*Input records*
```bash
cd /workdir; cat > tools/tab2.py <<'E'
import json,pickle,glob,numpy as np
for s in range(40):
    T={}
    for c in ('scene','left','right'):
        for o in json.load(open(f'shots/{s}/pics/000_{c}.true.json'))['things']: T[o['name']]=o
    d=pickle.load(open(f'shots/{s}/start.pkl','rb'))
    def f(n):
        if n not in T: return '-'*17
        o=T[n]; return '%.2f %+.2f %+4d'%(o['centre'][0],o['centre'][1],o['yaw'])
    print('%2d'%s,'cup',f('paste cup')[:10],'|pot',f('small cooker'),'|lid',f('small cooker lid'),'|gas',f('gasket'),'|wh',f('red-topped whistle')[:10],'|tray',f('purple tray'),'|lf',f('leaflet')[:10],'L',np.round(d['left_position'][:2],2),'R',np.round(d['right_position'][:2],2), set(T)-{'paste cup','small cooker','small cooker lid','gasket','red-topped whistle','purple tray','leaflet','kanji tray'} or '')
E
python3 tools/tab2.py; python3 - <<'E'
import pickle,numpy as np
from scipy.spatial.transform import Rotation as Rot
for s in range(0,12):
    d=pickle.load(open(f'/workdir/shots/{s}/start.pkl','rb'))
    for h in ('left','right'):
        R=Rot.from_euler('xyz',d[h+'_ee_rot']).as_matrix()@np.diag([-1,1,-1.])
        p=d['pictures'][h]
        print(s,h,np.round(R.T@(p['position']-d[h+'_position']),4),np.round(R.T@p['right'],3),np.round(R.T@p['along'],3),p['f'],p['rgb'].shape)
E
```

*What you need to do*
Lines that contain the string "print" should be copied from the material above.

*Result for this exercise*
    print('%2d'%s,'cup',f('paste cup')[:10],'|pot',f('small cooker'),'|lid',f('small cooker lid'),'|gas',f('gasket'),'|wh',f('red-topped whistle')[:10],'|tray',f('purple tray'),'|lf',f('leaflet')[:10],'L',np.round(d['left_position'][:2],2),'R',np.round(d['right_position'][:2],2), set(T)-{'paste cup','small cooker','small cooker lid','gasket','red-topped whistle','purple tray','leaflet','kanji tray'} or '')
        print(s,h,np.round(R.T@(p['position']-d[h+'_position']),4),np.round(R.T@p['right'],3),np.round(R.T@p['along'],3),p['f'],p['rgb'].shape)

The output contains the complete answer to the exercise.